Нет, конечно же, с самого первого взгляда он увидел все, что можно увидеть, просто заранее был уверен, что не может увидеть ничего _этого_, и подогнал увиденное под самое "естественное" объяснение, которое тут же и пришло в голову, но в подсознании, обостренном всей окружающей обстановкой, увиденное отложилось полностью, и все время, пока сидел на скамейке, ждал услышанную издалека машину, шла незаметная его сознанию работа, следствием которой и явилась непонятная тревога.
"Нет, это не фара мотоцикла... - ошеломленно подумал Кукин, уставившись растерянным взглядом на яркие пятна цветов. - Во-первых - сама форма, она ведь прямоугольная, у мотоциклов я таких не видел... А цвет... Он желто-зеленоватый, завораживающий, когда в него всматриваешься, призрачный и нереальный, словно... словно отражение неведомой луны... Я не видел такого никогда... И вот что еще: фара светила бы гораздо ярче, причем и стекло ее, и - главное - отражатель не были бы освещены так равномерно..."
Он снова коротко взглянул в сторону павильончика и окончательно утвердился: нет, это было что угодно - только не фара, и оно действительно существует, ему не мерещится.
"Ну ладно, ну хорошо, - упрямо думал он, противясь все растущему страху, - ну пусть какая-то светящаяся штуковина, но почему я боюсь? Почему?.."
"Почему же я боюсь _так_?.." - безжалостно уточнил он через минуту.
Он чувствовал, что этот, уже ощущаемый страх - лишь жалкий предвестник того, который неизбежно явится, если он будет теперь всматриваться в странный свет и тьму вокруг этого света.

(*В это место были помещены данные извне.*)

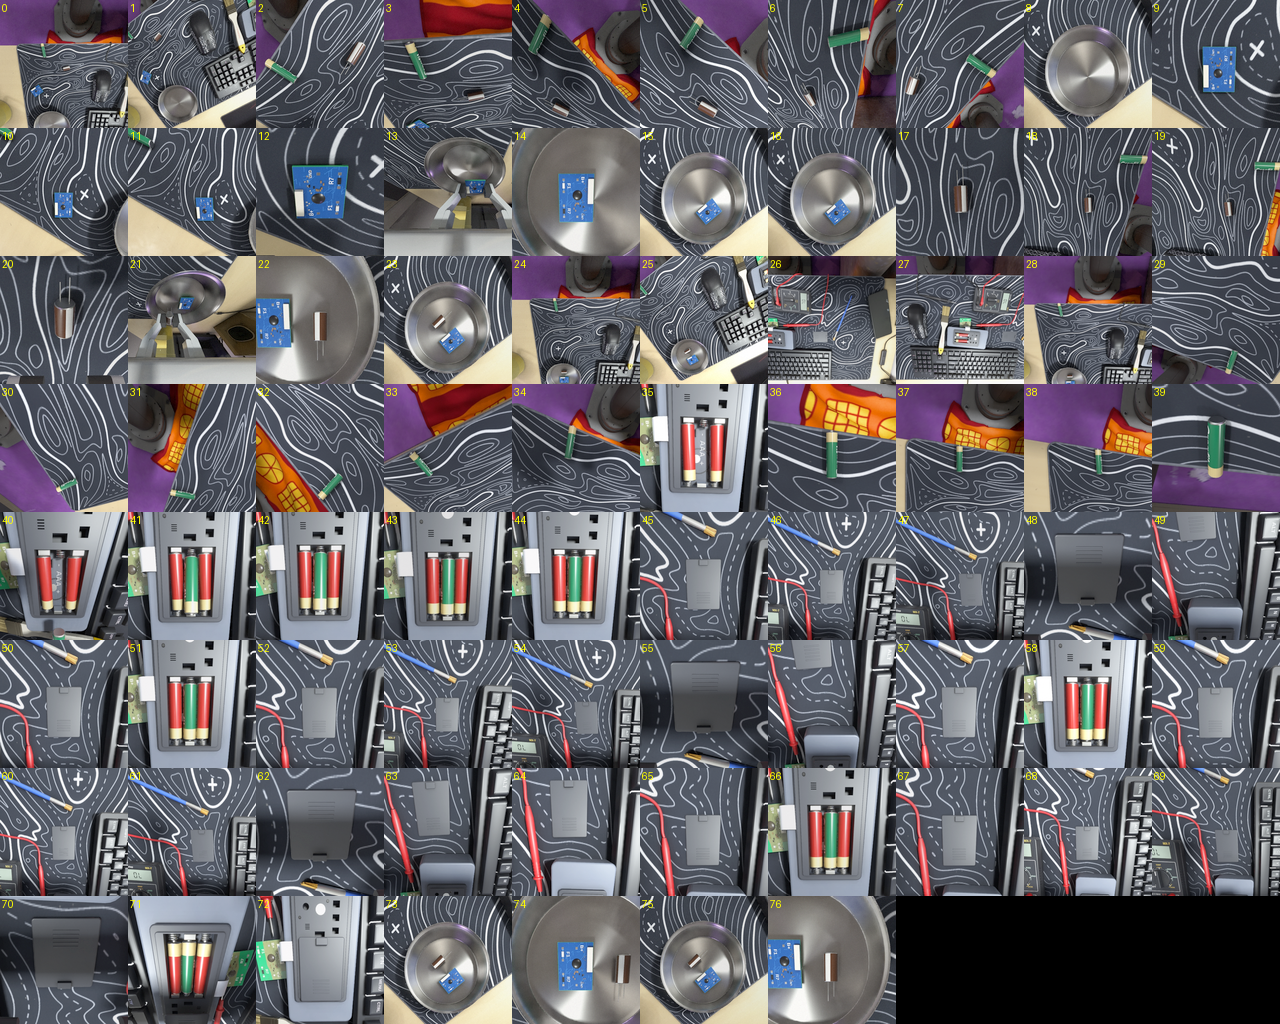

"Но _чего_ я боюсь?!" Это было для Кукина непостижимо. "Взять и пойти посмотреть, что там - да и дело с концом?" - в беспомощном отчаянии подумал он.
Кукин начал поворачивать голову, чтобы еще раз взглянуть на желто-зеленый свет, прежде чем встать, когда вдруг осознал, что уже давно слышит с той стороны негромкие звуки. Он слышал их и минуту, и две, и пять назад, может, и раньше, но не обращал внимания, потому что _таких звуков просто не могло быть в природе_: ни одно живое существо не могло издавать их, ни один механизм.
"Что это? Шумит в ушах от напряжения?.." - оцепенело подумал он, хватаясь за последнюю соломинку. Он заткнул на несколько секунд пальцами уши, и тихие, но чудовищные своей невероятностью звуки тот час же пропали, стал слышен лишь густой гул крови.
- Так... - шепотом выдавил Кукин, вглядываясь в свет и вслушиваясь в доносящиеся звуки уже как в реальность, чувствуя, что сзади на плечи наваливается, придавливает к скамье страх, подобного которому он не испытывал ни разу в жизни. Позже, уже сидя в кабине ЗИЛа, мчащегося в город по пустынному шоссе, и на вокзале, ожидая Ивана Семеновича, он пытался определить, на что - хоть отдаленно - были похожи те звуки.
Они, едва слышные, напоминали неимоверно быстрый шелест тысяч листов сухой бумаги, изменяющийся в едва уловимом ритме, для каждого листа своем, шелест, на который во множестве стремительно навивались, пульсируя, другие ноты, и тысячи тысяч ритмов сплетались в какой-то общий, который не могло охватить сознание.
Это было странным подобием музыки, словно бы втягивающей в себя, завораживающей до оцепенения и заставляющей холодеть от стремительно нарастающего ощущения того чудовищно _чужого_ и непостижимого, что открывалось за тихим и безумным мельтешением звуков.